Hey, what do you actual southerners think of the accents on Hart Of Dixie? Not the main character, of course, given she’s a NY transplant. There’s only one actual southerner in the cast that I know of - most of the cast is from the midwest. I think Wilson Bethel does a good job considering he’s from NH too.

Oh, and I know this is a very old zombie thread, but the kid from Slingblade’s accent is really good because Lucas Black actually *is *southern.

I thought Jane Seymour as Wallis Simpson in “The Woman he Loved” was pretty good.
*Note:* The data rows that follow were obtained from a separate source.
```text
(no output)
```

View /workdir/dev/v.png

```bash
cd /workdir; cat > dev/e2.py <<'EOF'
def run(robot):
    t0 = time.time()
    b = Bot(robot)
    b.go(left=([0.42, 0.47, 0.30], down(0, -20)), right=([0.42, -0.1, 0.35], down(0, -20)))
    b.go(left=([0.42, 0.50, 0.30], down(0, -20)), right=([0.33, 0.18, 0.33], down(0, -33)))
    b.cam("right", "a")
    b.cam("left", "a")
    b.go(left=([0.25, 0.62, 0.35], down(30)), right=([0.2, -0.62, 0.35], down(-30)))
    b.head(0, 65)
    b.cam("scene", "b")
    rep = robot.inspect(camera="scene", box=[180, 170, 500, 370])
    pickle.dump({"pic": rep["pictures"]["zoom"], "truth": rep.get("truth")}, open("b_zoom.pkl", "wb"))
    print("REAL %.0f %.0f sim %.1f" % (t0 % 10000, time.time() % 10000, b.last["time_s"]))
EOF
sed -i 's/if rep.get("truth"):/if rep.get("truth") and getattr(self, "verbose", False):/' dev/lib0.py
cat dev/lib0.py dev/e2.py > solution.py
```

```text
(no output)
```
Moving to Cafe Society from IMHO. Y’all.

Not strictly a southern accent, but Kelly Macdonald as Carla Jean Moss in “No Country for Old Men” spoke enough like my neighbors that I was floored to find out she was Scottish.

scabpicker, that’s exactly the one, most astonishing accent I also came in to mention. She was Midland/Odessa through and through… via Scotland.

Oh, yes. She’s also very good as a Russian aristocrat in the recent Anna Karenina remake.

If I didn’t know better, from watchign Secondhand Lions I wouldn’t have guessed Michael Caine was english.

Spoke has mentioned the excellent accents of Robert Duvall and of Laura Dern; those accents are on good display, along with the authentic Mississippi accent of Dern’s mother Diane Ladd, in the 1991 movie Rambling Rose.

There are a lot of actors doing New Orleans accents in 1987’s The Big Easy, but I can’t testify as to the authenticity of their work. It sounds nice, though!